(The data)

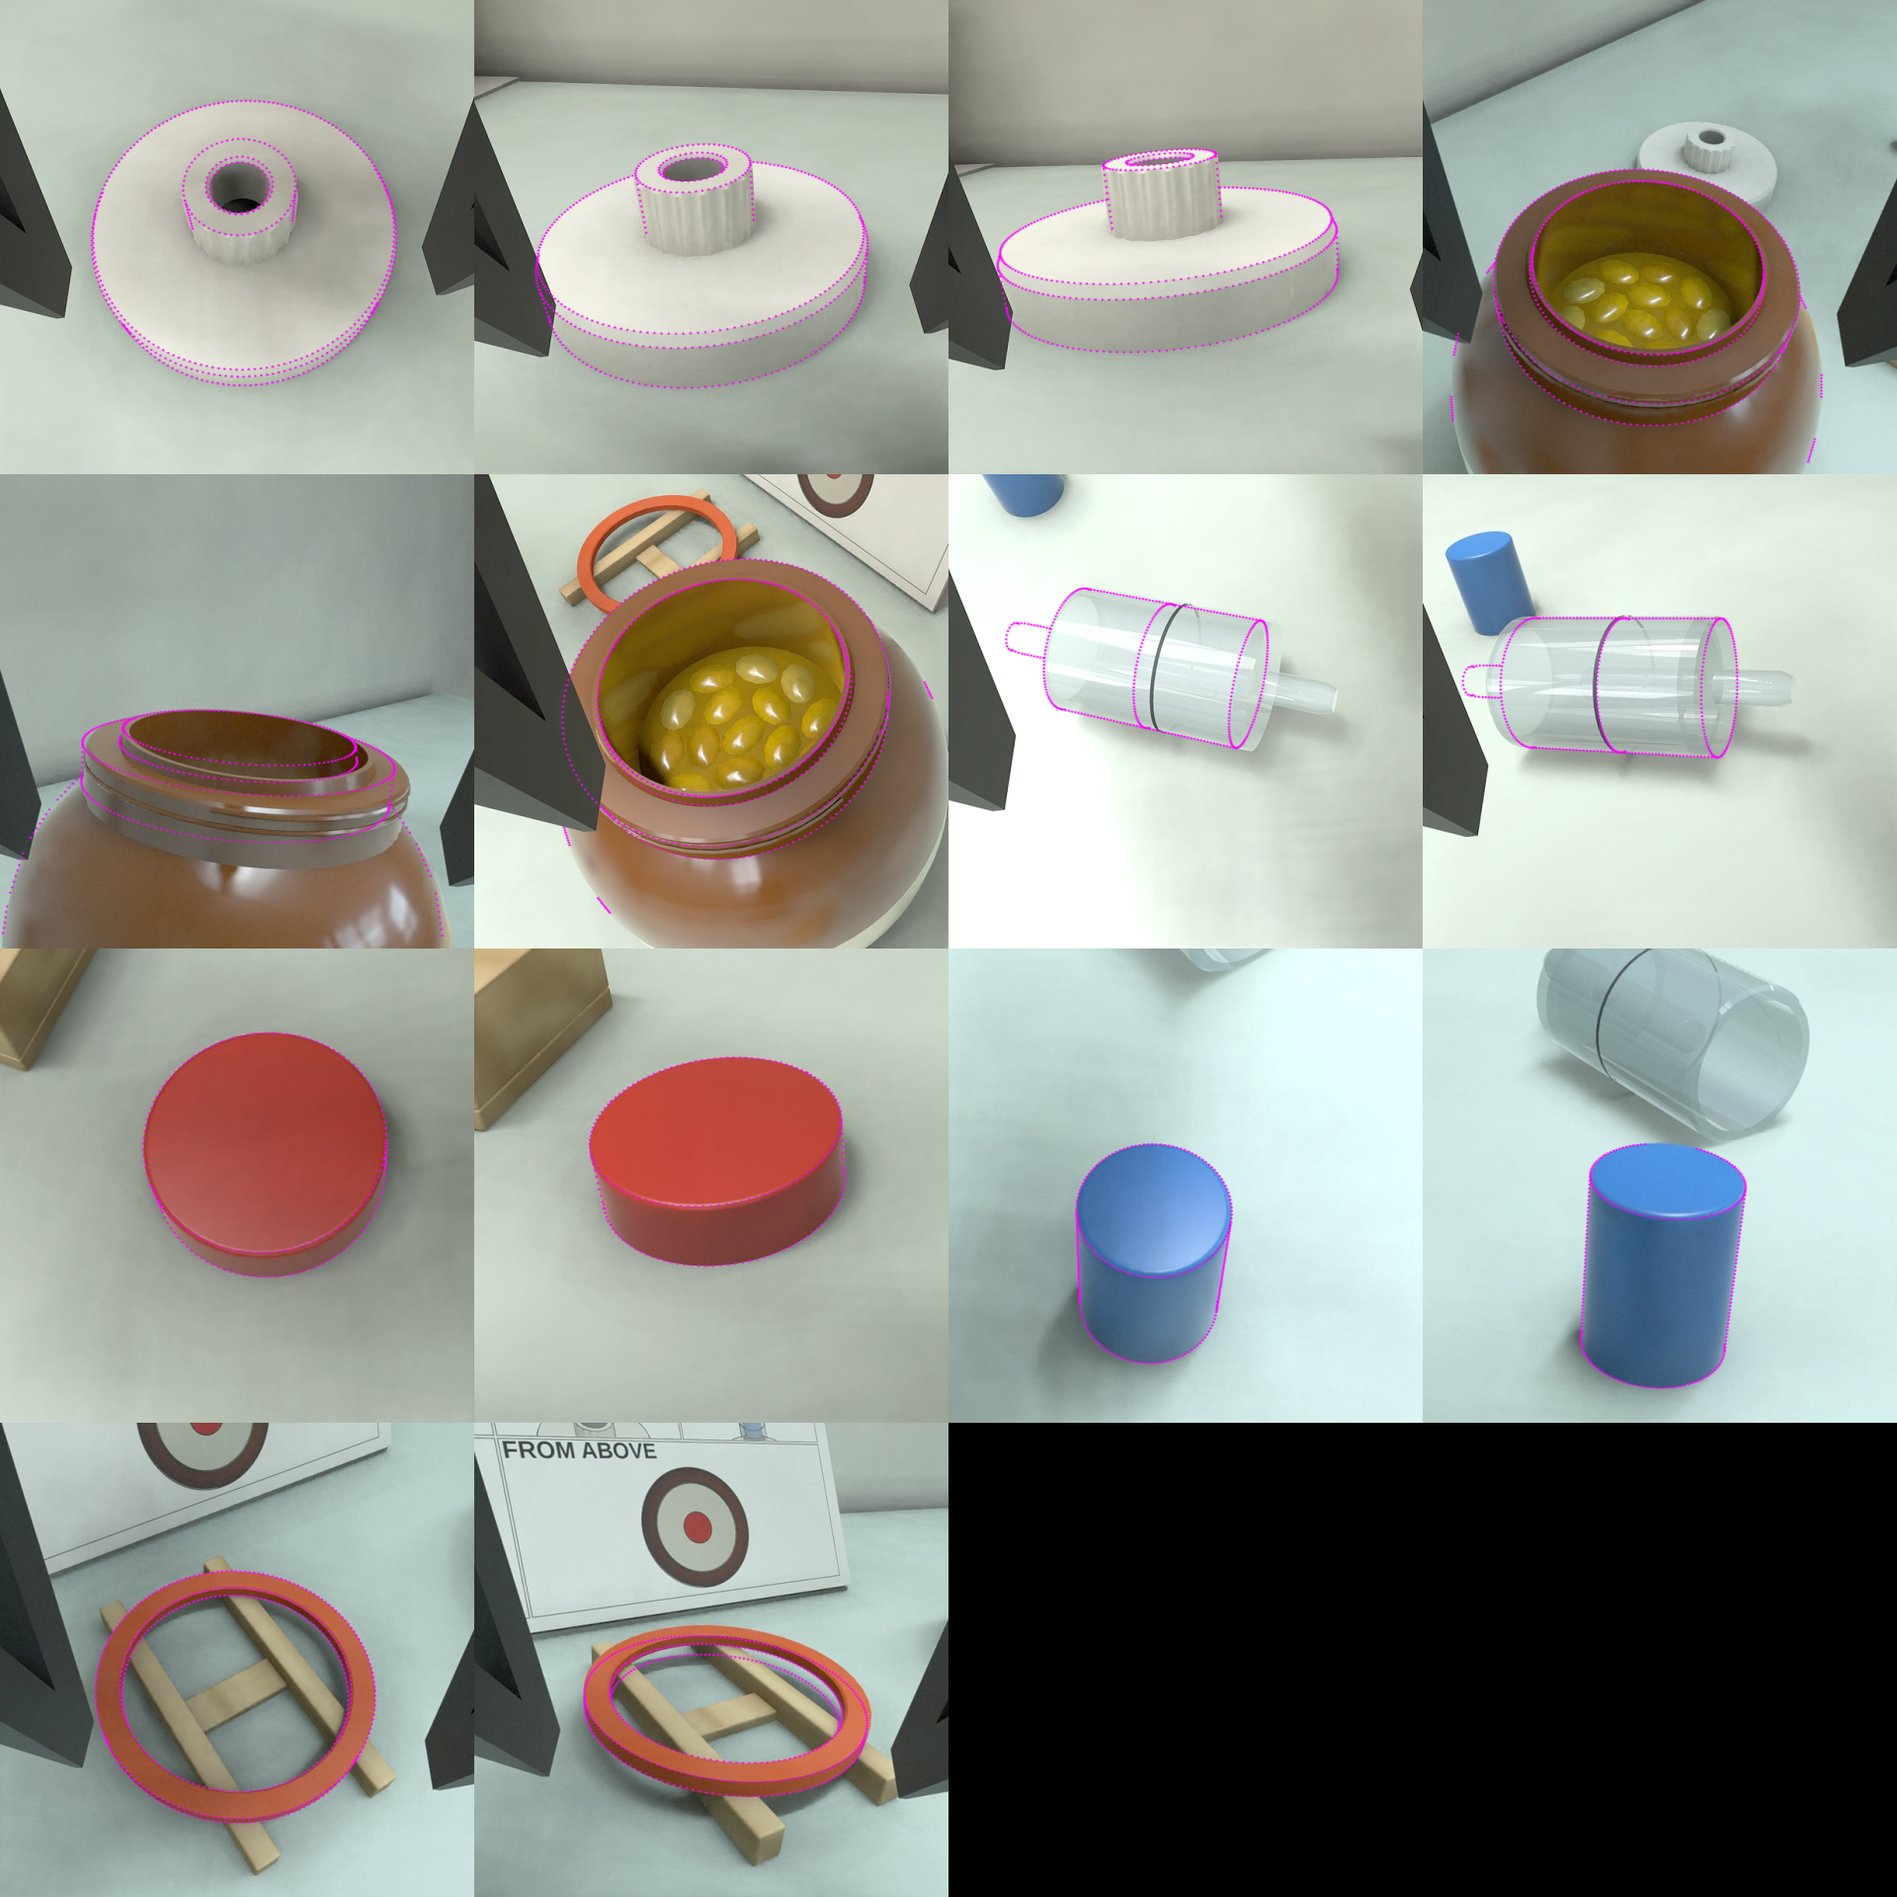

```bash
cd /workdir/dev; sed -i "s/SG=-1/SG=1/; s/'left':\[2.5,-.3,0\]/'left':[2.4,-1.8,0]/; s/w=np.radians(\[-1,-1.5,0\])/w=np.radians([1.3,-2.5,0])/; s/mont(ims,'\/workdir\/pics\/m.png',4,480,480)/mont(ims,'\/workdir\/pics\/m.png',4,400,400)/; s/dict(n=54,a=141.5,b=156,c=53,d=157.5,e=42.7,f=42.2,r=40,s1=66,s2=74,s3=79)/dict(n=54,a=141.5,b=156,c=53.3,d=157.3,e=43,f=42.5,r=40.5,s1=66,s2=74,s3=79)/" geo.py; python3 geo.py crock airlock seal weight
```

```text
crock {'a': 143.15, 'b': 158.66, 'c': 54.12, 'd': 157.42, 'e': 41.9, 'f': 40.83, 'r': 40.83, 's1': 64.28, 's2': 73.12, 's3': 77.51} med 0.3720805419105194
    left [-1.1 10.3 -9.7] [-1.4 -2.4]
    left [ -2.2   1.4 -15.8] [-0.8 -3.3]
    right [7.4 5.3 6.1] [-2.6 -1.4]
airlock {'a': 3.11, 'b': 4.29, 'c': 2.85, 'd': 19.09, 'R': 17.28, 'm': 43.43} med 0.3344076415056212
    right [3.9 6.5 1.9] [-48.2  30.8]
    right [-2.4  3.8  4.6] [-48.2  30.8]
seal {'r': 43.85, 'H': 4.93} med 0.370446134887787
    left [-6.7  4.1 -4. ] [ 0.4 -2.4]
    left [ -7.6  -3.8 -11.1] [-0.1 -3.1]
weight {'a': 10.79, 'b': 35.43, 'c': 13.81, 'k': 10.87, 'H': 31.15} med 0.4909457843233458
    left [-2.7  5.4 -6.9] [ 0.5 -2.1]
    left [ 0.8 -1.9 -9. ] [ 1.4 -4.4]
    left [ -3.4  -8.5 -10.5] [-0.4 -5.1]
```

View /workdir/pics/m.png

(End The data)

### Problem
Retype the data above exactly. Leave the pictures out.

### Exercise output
```bash
cd /workdir/dev; sed -i "s/SG=-1/SG=1/; s/'left':\[2.5,-.3,0\]/'left':[2.4,-1.8,0]/; s/w=np.radians(\[-1,-1.5,0\])/w=np.radians([1.3,-2.5,0])/; s/mont(ims,'\/workdir\/pics\/m.png',4,480,480)/mont(ims,'\/workdir\/pics\/m.png',4,400,400)/; s/dict(n=54,a=141.5,b=156,c=53,d=157.5,e=42.7,f=42.2,r=40,s1=66,s2=74,s3=79)/dict(n=54,a=141.5,b=156,c=53.3,d=157.3,e=43,f=42.5,r=40.5,s1=66,s2=74,s3=79)/" geo.py; python3 geo.py crock airlock seal weight
```

```text
crock {'a': 143.15, 'b': 158.66, 'c': 54.12, 'd': 157.42, 'e': 41.9, 'f': 40.83, 'r': 40.83, 's1': 64.28, 's2': 73.12, 's3': 77.51} med 0.3720805419105194
    left [-1.1 10.3 -9.7] [-1.4 -2.4]
    left [ -2.2   1.4 -15.8] [-0.8 -3.3]
    right [7.4 5.3 6.1] [-2.6 -1.4]
airlock {'a': 3.11, 'b': 4.29, 'c': 2.85, 'd': 19.09, 'R': 17.28, 'm': 43.43} med 0.3344076415056212
    right [3.9 6.5 1.9] [-48.2  30.8]
    right [-2.4  3.8  4.6] [-48.2  30.8]
seal {'r': 43.85, 'H': 4.93} med 0.370446134887787
    left [-6.7  4.1 -4. ] [ 0.4 -2.4]
    left [ -7.6  -3.8 -11.1] [-0.1 -3.1]
weight {'a': 10.79, 'b': 35.43, 'c': 13.81, 'k': 10.87, 'H': 31.15} med 0.4909457843233458
    left [-2.7  5.4 -6.9] [ 0.5 -2.1]
    left [ 0.8 -1.9 -9. ] [ 1.4 -4.4]
    left [ -3.4  -8.5 -10.5] [-0.4 -5.1]
```

View /workdir/pics/m.png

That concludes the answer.